Sfruttando la buona fede dei Vescovi congolesi, il dittatore Kabila (posto al potere senza elezioni nel gennaio 2001, dopo l’assassinio del padre Joseph Desirè Kabila avvenuto durante la Seconda Guerra Panafricana in Congo: 1998 – 2004), ha potuto guadagnare tempo prezioso per rafforzare le sue trame occulte tese a trasformare il suo mandato in una Presidenza a vita. Il primo errore compiuto dalla CENCO è stato quello di convincere i partiti di opposizione di accettare l’estensione del secondo mandato presidenziale oltre i termini di scadenza: 20 dicembre 2016.  A questa concessione dell’opposizione doveva seguire il preciso e vincolante impegno del Governo a organizzare in tempi brevi le elezioni presidenziali. La concessione è servita a Kabila per rendere agli occhi della Comunità Internazionale legale il mantenimento del potere oltre la scadenza del mandato, evitando una situazione di illegalità simile a quella vissuta dal dittatore burundese Pierre Nkurunziza, illegalmente al potere dal luglio 2015.
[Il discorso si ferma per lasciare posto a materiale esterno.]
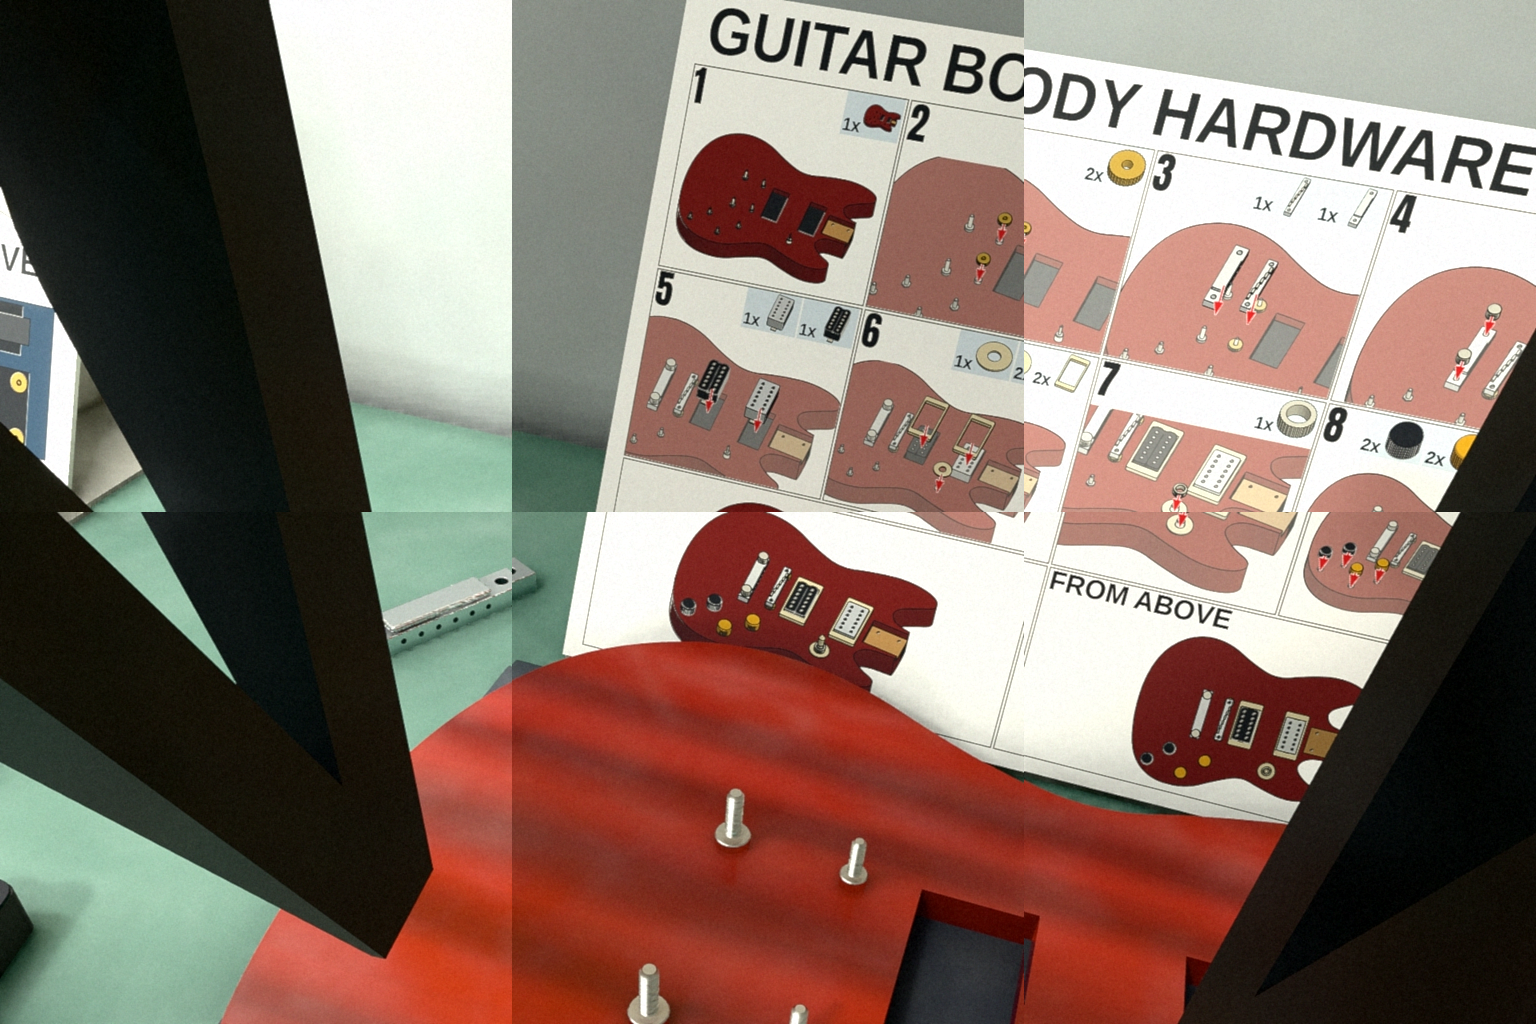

Dopo questa importante vittoria, Kabila non ha rispettato un solo impegno della intelligente road map verso una transizione pacifica del potere disegnata dagli strateghi del Vaticano. La morte del leader storico dell’opposizione, Etienne Tshisekedi avvenuta a Bruxelles il 1° febbraio 2017, ha gettato nel caos l’alleanza dei partiti di opposizione. Il principale partito guidato da Tshisekedi: il UDPS (Unione per la Democrazia e il Progresso Sociale) è stato immediatamente vittima di una guerra interna per la successione alla leadership rivendicata dal figlio del leader scomparso, Felix Tshisekedi, e da altri quadri del partito. Una guerra vinta da Felix ai danni della credibilità del partito dinnanzi all’elettorato congolese.
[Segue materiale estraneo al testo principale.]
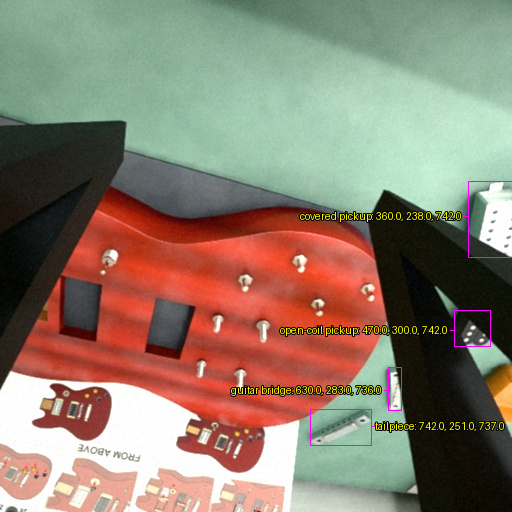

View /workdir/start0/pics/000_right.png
Contemporaneamente alla crisi interna il UDPS si è voluto coinvolgere in una assurda vicenda relativa ai funerali del suo leader. Il Governo aveva proposto di prendersi in carico il costo del rimpatri salma, di organizzare funerali di Stato e seppellire Tshisekedi nel cimitero di Gombe a Kinshasa. La famiglia Tshisekedi e il UDPS, al contrario, pretendevano che la salma fosse sepolta all’interno del quartiere generale UDPS, a Kinshasa, chiedendo i fondi necessari per trasformarlo in un mausoleo nazionale. Richiedevano, inoltre, che Tshisekedi fosse riconosciuto come eroe nazionale alla pari di Patrice Lumumba (Primo Ministro dopo l’indipendenza, assassinato dalla CIA e dai servizi segreti belgi il 17 gennaio 1961). Al riconoscimento di eroe nazionale doveva seguire una festività pubblica fissata alla data del decesso in Belgio.
A seguito del rifiuto governativo, il UDPS ha ingaggiato una incomprensibile battaglia politica che ha distolto l’attenzione dalla firma presidenziale dell’accordo di San Silvestro e impedito al principale partito d’opposizione di attuare una campagna nazionale in sostegno degli sforzi della CENCO e del Vaticano. La salma di Tshisekedi è ancora custodita presso l’ospedale di Bruxelles, dove è deceduto. Con il UDPS vittima di una classica situazione di follia politica congolese, i Vescovi cattolici si sono trovati isolati nella loro battaglia per la democrazia con l’obiettivo di assicurare passaggio di potere pacifico. Questa assurda situazione politica è stata abilmente sfruttata dal regime Kabila per distruggere l’accordo del 31 dicembre.